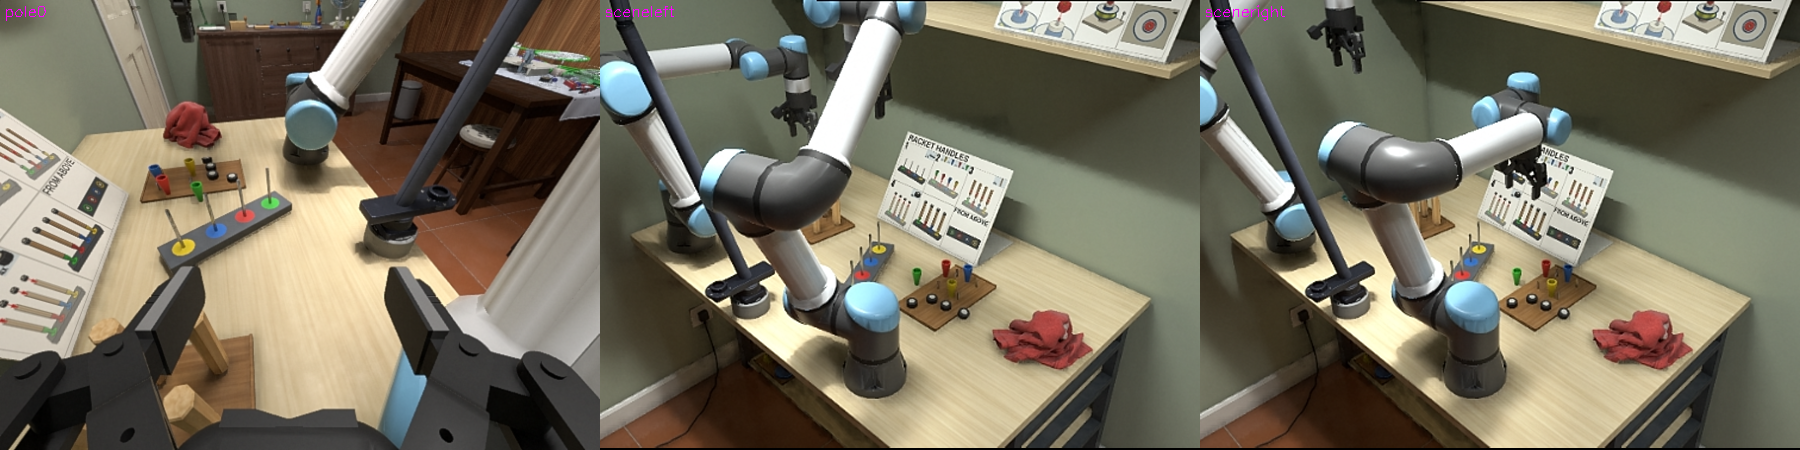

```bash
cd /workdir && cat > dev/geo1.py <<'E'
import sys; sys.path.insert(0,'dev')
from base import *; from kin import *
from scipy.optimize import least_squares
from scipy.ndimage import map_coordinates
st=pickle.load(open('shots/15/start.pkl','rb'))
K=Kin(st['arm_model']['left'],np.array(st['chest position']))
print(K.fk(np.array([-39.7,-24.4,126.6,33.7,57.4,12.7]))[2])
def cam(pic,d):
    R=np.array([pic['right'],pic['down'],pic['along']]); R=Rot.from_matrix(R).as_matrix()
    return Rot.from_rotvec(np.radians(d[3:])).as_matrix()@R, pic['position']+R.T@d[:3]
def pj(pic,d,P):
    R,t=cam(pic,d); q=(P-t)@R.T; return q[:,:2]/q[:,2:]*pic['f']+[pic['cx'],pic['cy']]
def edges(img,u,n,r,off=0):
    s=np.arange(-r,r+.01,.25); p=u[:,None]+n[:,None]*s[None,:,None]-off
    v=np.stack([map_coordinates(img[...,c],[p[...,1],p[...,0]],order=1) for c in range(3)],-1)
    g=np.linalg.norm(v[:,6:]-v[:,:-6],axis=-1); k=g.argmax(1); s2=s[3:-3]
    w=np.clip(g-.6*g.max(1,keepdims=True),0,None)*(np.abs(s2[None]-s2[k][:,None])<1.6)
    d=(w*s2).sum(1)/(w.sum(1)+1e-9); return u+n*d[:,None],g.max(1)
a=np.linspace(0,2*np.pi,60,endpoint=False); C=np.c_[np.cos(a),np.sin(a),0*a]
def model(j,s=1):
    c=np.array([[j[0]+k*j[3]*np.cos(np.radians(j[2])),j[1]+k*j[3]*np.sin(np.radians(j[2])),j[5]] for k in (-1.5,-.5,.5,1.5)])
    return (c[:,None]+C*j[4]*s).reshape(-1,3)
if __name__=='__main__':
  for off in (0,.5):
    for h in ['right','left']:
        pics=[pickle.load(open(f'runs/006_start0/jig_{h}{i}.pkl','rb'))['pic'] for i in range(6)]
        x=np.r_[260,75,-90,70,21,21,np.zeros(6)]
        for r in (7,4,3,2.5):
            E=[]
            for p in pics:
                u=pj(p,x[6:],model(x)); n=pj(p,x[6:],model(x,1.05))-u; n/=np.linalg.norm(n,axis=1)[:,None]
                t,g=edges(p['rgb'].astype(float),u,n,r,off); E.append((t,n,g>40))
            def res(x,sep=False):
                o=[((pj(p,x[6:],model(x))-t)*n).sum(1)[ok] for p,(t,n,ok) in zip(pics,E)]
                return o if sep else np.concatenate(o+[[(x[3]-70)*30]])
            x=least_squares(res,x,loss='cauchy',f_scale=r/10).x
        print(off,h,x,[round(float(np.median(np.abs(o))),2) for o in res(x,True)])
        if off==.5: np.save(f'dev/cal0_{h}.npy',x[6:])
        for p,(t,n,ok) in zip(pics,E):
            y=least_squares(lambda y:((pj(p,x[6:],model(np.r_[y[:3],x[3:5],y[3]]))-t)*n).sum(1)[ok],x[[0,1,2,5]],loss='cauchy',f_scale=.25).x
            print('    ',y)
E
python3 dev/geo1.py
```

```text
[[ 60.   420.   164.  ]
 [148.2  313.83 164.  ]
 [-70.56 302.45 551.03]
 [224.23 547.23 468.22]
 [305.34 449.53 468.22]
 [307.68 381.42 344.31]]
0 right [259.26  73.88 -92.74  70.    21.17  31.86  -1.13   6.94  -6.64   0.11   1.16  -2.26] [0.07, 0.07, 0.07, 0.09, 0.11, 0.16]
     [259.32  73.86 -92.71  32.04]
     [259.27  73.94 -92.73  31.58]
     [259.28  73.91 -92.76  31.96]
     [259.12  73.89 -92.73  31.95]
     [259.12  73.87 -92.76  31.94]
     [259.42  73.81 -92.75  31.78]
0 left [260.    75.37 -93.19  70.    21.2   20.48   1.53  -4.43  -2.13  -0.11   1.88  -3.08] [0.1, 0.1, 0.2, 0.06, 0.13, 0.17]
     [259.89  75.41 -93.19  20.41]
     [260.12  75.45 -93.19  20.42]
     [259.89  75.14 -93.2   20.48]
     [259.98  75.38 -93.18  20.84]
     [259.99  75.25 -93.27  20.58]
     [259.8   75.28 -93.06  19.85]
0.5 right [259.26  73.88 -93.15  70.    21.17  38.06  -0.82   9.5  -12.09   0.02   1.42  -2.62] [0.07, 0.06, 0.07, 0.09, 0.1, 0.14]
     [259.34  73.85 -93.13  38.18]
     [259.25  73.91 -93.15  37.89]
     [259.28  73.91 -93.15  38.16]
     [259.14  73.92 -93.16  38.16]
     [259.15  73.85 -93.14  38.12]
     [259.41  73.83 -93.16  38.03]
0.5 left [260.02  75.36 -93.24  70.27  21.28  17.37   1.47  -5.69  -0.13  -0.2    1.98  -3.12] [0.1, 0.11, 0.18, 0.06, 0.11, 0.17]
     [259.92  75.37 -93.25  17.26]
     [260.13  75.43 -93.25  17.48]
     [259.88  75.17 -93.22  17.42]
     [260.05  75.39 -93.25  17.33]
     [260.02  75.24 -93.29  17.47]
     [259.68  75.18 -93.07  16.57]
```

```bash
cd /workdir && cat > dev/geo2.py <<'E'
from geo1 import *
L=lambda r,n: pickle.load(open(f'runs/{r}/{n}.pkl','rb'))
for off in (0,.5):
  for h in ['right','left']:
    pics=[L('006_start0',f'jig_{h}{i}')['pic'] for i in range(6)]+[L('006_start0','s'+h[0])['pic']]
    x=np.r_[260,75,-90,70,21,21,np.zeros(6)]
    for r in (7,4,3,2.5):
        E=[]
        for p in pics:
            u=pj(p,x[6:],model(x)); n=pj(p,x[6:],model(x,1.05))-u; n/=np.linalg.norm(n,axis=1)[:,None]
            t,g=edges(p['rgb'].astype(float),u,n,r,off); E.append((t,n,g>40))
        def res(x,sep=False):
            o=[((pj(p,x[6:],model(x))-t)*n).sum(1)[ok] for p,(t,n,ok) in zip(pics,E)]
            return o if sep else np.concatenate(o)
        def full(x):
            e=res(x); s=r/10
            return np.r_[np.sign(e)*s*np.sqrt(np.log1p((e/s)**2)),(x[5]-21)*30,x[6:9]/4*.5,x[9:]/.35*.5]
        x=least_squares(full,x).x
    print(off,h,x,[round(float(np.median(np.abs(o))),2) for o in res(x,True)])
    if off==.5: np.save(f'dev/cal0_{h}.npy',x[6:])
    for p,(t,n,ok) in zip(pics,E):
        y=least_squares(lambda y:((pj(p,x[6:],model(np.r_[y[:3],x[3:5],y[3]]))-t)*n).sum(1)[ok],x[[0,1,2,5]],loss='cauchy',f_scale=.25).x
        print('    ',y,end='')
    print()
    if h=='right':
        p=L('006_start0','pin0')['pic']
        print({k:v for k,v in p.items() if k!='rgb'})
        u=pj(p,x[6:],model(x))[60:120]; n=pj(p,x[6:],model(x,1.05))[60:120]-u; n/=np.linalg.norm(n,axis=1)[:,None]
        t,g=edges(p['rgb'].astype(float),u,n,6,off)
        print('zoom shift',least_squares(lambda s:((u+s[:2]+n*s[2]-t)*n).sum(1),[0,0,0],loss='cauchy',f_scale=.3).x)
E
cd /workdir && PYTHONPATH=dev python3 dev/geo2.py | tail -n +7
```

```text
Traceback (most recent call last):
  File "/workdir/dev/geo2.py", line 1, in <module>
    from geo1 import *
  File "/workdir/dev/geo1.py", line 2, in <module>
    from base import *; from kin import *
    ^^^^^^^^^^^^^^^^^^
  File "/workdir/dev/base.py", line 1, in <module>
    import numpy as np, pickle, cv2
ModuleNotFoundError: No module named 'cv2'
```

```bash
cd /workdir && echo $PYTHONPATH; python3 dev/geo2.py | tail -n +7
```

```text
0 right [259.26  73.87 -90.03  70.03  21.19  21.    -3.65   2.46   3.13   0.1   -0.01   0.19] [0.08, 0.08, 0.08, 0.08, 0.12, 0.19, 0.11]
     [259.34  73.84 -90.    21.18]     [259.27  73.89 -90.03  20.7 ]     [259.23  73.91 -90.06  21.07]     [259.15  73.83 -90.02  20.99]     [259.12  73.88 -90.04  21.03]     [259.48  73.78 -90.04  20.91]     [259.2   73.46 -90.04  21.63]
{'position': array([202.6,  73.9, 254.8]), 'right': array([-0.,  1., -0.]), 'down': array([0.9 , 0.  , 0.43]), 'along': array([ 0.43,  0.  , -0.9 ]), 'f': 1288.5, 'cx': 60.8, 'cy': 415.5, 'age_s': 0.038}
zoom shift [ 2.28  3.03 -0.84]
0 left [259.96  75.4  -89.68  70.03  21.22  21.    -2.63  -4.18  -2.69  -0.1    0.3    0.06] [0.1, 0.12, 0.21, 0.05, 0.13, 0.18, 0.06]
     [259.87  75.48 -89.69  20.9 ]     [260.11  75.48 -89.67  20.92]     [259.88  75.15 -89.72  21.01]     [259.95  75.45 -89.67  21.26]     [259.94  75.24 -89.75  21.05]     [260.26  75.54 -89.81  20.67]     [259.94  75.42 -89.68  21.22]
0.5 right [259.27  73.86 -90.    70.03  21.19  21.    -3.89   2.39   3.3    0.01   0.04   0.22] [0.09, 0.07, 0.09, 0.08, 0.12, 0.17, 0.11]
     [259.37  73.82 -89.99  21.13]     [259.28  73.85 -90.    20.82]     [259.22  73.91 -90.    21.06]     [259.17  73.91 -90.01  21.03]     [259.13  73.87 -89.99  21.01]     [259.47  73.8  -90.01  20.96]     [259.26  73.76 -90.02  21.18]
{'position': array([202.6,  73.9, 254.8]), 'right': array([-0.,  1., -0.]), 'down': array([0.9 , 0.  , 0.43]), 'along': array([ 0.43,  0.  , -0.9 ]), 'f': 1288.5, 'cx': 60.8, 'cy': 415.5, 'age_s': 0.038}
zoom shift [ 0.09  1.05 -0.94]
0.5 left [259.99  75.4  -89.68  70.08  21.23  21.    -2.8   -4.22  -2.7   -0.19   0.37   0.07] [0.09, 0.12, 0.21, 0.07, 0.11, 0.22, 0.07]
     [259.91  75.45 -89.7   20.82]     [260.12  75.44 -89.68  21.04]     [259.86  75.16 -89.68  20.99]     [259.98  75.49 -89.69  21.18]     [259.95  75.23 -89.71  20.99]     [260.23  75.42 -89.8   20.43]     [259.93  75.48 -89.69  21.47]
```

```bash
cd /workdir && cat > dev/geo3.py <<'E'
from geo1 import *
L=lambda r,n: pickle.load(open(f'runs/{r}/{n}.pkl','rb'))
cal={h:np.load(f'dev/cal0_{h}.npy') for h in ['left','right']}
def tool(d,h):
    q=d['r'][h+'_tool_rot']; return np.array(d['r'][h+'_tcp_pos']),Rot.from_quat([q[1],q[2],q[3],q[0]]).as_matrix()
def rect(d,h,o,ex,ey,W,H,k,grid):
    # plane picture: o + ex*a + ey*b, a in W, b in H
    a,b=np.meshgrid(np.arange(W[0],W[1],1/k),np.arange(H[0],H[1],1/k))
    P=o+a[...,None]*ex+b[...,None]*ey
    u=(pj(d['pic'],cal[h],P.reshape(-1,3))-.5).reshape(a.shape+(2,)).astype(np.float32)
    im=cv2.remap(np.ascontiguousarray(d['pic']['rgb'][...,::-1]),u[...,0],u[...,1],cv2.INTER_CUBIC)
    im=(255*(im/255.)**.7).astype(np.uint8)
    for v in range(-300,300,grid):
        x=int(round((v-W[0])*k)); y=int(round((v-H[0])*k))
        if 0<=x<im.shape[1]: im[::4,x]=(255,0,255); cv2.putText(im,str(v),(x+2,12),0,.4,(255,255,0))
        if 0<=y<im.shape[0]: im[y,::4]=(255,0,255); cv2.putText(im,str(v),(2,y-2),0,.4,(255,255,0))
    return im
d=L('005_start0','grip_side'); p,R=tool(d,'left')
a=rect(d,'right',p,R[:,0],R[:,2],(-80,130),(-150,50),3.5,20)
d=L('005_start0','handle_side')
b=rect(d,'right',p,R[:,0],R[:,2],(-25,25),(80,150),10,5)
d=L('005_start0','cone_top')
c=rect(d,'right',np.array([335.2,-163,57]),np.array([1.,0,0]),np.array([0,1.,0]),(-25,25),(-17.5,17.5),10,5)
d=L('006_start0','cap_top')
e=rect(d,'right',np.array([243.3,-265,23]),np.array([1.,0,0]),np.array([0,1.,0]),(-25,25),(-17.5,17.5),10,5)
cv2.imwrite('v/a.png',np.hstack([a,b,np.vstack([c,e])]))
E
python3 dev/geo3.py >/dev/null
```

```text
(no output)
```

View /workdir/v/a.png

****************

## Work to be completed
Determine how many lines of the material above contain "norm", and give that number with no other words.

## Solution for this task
4